Their motto: To stay in beautiful places and have fun.

The two women developed high-end, customized safaris designed to get their clients out of vehicles and into the bush. Their clients can walk with tribesmen, trek with chimpanzees or watch game from horseback.

Growing business

In two years, they doubled their revenue and the number of safaris increased from four to 10, not including those that Rolls led before they started the business. The women "choreograph" each trip, which start at $600 a day and average at least two weeks long, Crain said.

They are developing ways to handle the growth of their business while maintaining personalized attention to clients like Lake Forest residents Judy and Shelly Asher, who will take a safari in the late summer.

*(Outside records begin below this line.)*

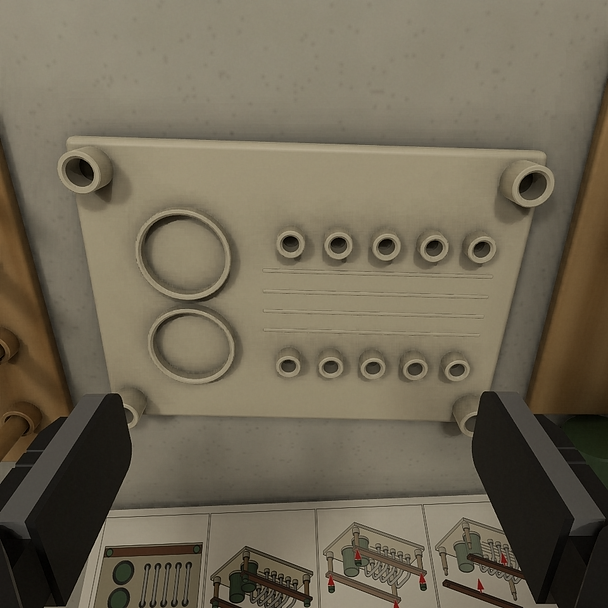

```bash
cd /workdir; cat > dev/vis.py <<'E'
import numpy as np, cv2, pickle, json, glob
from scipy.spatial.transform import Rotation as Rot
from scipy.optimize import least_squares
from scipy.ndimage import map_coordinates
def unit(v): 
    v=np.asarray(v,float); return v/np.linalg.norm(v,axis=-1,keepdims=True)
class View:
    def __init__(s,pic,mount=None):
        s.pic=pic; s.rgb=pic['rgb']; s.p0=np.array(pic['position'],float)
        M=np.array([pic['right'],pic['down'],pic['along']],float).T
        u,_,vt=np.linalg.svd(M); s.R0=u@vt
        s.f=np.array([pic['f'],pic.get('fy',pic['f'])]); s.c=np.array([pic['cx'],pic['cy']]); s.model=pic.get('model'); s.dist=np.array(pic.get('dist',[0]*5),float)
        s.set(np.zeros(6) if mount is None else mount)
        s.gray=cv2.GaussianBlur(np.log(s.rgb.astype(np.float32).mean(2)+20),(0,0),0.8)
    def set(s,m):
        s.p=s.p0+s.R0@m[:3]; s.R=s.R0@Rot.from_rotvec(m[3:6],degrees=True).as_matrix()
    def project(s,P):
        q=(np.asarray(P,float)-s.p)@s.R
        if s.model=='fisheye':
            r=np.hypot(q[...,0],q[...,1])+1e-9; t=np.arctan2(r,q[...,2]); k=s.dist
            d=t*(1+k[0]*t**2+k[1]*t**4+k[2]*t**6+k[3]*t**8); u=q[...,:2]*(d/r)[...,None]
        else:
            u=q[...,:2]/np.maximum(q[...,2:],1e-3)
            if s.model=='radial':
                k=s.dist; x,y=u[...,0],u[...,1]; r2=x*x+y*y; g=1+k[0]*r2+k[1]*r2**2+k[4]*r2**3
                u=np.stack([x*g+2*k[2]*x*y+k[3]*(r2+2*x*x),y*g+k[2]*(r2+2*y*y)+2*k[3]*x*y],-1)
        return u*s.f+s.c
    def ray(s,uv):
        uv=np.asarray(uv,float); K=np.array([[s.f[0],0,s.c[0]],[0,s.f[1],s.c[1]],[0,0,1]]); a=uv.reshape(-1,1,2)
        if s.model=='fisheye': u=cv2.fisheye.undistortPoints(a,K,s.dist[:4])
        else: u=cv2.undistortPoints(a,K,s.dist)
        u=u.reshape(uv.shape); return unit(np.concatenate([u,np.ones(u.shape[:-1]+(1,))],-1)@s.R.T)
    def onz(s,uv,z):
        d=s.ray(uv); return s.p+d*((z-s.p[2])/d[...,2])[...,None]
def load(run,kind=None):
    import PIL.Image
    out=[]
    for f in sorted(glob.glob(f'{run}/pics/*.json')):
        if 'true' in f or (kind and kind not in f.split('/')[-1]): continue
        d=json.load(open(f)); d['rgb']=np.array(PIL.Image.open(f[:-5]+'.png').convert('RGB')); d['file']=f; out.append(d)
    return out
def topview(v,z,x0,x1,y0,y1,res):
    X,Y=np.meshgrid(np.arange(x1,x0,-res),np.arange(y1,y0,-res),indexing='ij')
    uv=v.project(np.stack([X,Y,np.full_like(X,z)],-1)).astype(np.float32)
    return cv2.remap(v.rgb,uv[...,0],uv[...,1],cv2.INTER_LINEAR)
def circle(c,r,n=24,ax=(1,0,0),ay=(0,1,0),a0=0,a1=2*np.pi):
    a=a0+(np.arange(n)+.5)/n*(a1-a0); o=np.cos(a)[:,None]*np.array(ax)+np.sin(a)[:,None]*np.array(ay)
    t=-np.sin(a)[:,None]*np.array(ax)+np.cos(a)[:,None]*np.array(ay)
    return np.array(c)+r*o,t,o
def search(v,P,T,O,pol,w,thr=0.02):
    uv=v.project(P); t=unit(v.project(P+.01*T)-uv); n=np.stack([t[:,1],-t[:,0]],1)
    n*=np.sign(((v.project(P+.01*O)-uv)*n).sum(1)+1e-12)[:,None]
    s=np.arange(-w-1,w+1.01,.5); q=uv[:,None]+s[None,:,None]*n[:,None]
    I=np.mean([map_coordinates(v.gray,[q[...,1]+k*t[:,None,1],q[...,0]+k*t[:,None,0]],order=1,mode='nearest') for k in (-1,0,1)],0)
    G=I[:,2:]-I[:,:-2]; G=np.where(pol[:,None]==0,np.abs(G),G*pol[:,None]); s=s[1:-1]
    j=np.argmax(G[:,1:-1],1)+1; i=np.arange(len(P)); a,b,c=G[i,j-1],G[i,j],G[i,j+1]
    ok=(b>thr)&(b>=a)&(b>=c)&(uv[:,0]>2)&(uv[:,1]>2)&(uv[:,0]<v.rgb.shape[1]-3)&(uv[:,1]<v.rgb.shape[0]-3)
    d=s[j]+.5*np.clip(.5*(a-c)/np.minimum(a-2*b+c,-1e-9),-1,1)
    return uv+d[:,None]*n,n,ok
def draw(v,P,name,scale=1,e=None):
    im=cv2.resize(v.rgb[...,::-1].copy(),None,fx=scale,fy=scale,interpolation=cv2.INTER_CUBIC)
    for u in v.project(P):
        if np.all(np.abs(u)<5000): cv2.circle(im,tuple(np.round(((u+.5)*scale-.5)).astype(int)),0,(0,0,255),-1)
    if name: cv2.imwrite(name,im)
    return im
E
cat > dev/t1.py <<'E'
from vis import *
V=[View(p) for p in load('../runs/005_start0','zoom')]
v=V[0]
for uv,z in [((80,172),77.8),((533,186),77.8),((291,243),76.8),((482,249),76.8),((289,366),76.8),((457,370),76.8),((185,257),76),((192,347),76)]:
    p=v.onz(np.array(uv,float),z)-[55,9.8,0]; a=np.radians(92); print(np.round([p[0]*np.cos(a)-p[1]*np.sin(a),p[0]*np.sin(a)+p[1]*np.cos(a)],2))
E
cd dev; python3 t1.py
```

Judy read about the two women in a magazine and tucked the article away until she and her husband decided to plan a return trip to the continent they visited in 2002. Inspired by the women's adventurous spirit and her own desire to walk with chimpanzees near the area made famous by Jane Goodall, Asher contacted Crain and Rolls.

"Once I met them, I knew right away that I didn't have to look any further," she said, finding the right mix of personality, experience, offerings and sense of adventure in the two women.

In October, Crain and Rolls launched the company in the United Kingdom but vowed to continue only as long as they have fun. Another rule: Their friendship comes first.

They have yet to break either rule.

Despite living a long way from the Florida coast and the streets of Lake Forest, where Crain rode her Big Wheel bike with other kids from the neighborhood, they feel their lives are extensions of their childhoods.

"There was a sense of freedom as a kid," Crain said. "I feel like I've got that on a grander scale." Rolls chimes in, "With the big kids."

But after years of traveling, they finally found a place to settle down even if it is half way across the world. Said Crain, "I always thought I'd have wanderlust but there's nothing pulling me anywhere (now)."